Professional wreckers were discerned combing the more outlying areas, in wait for bankers--craft to be lured into the darker canal regions--yet unplumbed by any upstart A to Z cartographer recently laid off in Venice. Dislodged pavement slabs with the gold plate flaking off stood on end like reefs. Floating merchantmen cast money-notes to the wind, in the hope that such inflation-ridden confetti would placate any robbers. They even launched giant coins in cork life-rings as some cosmic game of Shove-Halfpenny. The dossers gambled upon them eventually landing between the tramline territories. It was all a cheap way of keeping busy those who would otherwise be dangerous.

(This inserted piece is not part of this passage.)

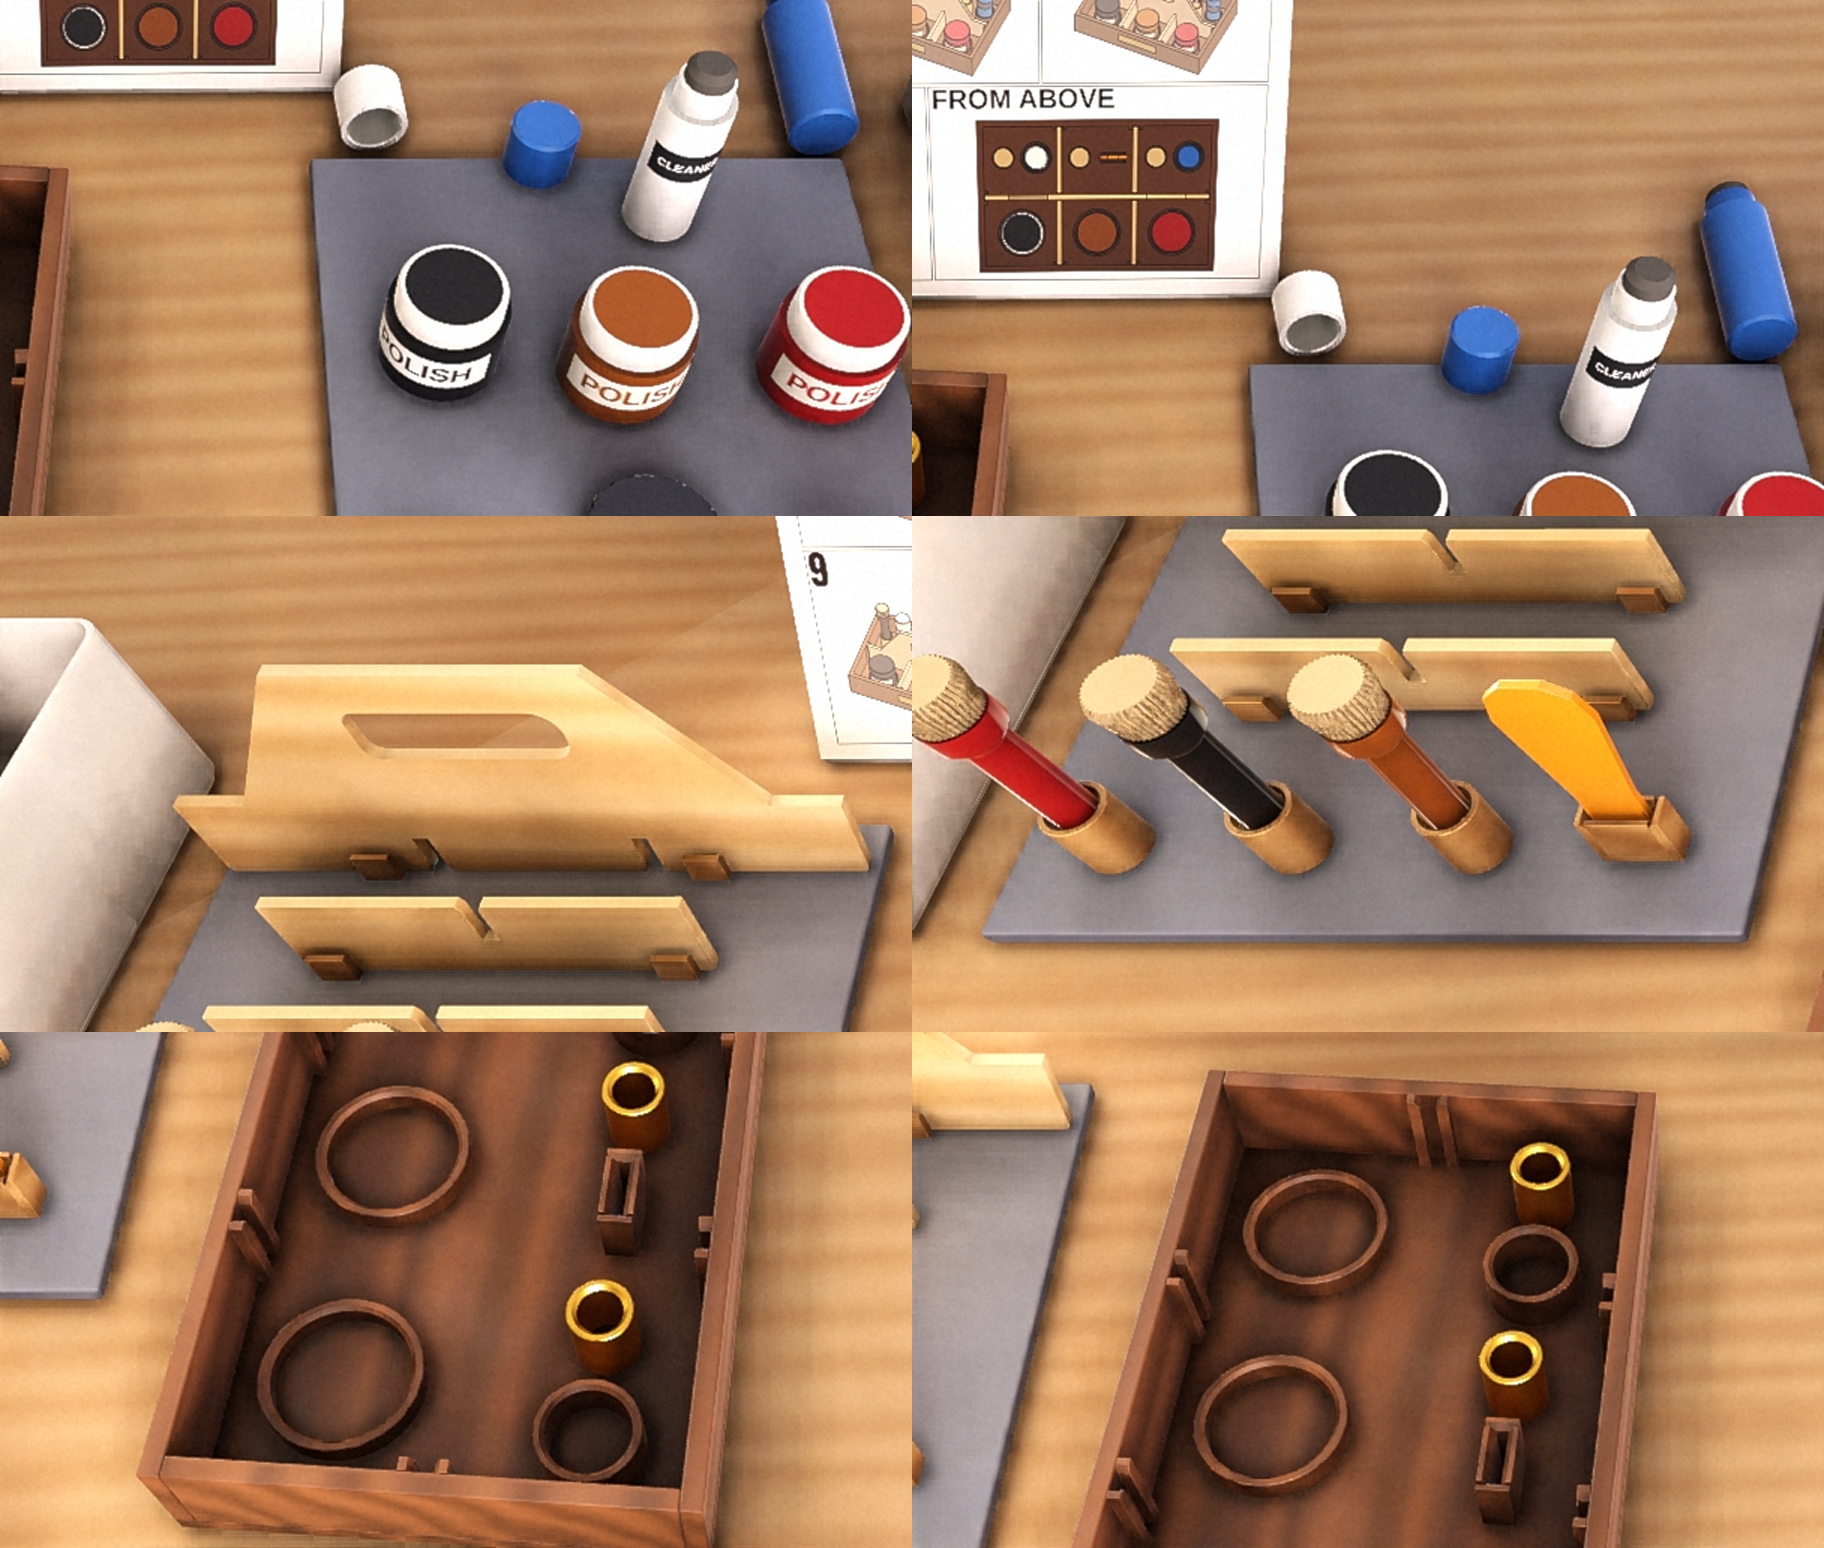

Ruthven turned over under the gummed banknotes that were unaccountably warmer than newspapers. He could not sleep properly, however, because of the hard currency in his back. There was old gold with which to enamel the city basin and hard loot to sink in venture capital: such were his waking dreams, born out of sunset, by high-rise. The wizened woman put a finger to his cheek--and sunk it to the bottom bone of spent existence, through the yellow waxy loam of his flesh. She felt his heart turn over like a sick house-pet in its sleep.

The Ferris-Wheel eye in the sky hovered--a huge silent Angel Helicopter. Even as children, they never had enough pockets for the money. She wept to see how shorter she had became than when first a child. The coins were now so huge and dragging, yet worthless. She idly counted the "blessings” as they floated upon the scummy river: ancient uncustomised vehicles which used to circle the City rather than dare cross it. She turned a blind eye and took suck at Ruthven's ribbed chimney-flesh neck, whence the head had crumbled. She believed that God was probably a Dosser who could not bear the flesh-corrupted body with which He had been saddled, so he flung it off him in skin-shit desiccations of gold--whilst the vast money-spider monster sat upon the Cathedral's dome, knitting its tentacles.

The dam which finally burst was not one of fate nor of nightmare, but that of death itself. Yet Ruthven's previous pain had not presaged a healing death, only more pain, a pain that was so painful he could only hope to share it amongst others. And upon the death of each human creature, the residual pain continued to grow for those still left alive. And still does. A tontine of torment.